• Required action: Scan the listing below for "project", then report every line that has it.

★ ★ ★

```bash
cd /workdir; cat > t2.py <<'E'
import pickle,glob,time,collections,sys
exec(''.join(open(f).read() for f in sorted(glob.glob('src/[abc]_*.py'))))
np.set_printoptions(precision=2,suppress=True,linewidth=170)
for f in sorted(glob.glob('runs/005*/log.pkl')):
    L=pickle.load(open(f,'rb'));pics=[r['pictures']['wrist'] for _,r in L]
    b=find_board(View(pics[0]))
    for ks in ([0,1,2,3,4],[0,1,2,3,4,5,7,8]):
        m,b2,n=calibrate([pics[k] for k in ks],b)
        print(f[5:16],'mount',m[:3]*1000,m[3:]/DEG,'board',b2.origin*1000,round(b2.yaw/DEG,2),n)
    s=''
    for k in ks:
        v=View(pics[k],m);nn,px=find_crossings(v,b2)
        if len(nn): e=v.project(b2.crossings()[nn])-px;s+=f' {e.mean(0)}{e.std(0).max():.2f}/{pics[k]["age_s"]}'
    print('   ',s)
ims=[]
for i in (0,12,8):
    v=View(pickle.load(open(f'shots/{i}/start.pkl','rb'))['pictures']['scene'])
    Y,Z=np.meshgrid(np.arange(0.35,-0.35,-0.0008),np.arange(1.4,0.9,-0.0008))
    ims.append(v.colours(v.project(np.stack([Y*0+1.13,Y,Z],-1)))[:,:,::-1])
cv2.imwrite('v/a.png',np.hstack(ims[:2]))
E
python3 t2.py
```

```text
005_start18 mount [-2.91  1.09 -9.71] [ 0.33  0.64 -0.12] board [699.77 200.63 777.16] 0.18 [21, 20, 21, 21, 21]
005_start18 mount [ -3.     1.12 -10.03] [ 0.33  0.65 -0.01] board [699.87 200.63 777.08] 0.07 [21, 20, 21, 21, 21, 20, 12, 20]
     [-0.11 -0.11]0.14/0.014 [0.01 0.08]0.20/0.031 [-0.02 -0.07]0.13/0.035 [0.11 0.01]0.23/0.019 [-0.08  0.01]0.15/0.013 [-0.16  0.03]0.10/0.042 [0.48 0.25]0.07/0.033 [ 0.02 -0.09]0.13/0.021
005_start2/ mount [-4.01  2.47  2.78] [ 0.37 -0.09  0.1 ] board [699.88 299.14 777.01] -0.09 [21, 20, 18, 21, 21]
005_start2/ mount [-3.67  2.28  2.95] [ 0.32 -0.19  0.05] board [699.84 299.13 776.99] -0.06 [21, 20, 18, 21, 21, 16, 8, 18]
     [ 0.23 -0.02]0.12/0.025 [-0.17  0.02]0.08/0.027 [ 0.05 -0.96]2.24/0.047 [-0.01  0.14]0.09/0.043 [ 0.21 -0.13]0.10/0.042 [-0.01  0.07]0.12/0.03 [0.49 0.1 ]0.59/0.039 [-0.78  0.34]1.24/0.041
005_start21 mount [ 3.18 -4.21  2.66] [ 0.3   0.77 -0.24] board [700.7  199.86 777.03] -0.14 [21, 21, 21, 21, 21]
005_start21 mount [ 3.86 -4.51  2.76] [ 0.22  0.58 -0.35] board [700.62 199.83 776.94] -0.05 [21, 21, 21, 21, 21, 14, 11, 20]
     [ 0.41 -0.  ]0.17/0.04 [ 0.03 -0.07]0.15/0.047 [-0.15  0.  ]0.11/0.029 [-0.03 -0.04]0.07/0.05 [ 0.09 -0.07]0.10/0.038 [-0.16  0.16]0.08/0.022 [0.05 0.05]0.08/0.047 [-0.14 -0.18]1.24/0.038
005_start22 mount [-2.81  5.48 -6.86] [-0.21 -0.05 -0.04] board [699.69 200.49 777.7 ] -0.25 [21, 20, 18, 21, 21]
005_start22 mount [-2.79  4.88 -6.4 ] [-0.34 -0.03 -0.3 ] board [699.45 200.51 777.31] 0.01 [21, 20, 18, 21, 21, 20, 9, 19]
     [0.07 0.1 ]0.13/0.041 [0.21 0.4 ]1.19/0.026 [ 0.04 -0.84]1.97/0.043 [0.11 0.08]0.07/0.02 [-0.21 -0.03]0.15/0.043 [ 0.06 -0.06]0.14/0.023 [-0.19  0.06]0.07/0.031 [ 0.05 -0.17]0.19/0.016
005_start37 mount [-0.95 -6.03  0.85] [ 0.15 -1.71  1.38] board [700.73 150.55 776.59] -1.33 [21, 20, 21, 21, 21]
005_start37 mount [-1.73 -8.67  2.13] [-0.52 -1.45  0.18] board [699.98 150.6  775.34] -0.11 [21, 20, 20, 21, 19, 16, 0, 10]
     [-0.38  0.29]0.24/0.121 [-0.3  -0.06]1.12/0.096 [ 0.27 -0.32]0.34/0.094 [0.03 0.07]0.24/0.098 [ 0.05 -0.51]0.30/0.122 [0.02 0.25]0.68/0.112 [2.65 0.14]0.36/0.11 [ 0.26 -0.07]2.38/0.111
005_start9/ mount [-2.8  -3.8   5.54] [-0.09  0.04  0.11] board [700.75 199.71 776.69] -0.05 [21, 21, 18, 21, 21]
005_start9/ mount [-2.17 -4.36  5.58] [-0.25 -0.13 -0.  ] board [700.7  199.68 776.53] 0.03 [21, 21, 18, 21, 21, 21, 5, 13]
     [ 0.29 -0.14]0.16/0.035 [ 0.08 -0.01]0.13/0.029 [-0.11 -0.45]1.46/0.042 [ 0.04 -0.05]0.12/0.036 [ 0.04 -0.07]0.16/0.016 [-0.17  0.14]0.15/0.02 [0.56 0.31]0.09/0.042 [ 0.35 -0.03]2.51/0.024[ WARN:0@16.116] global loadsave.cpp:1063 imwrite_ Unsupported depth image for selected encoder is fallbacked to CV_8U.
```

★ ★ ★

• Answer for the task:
        if len(nn): e=v.project(b2.crossings()[nn])-px;s+=f' {e.mean(0)}{e.std(0).max():.2f}/{pics[k]["age_s"]}'
    ims.append(v.colours(v.project(np.stack([Y*0+1.13,Y,Z],-1)))[:,:,::-1])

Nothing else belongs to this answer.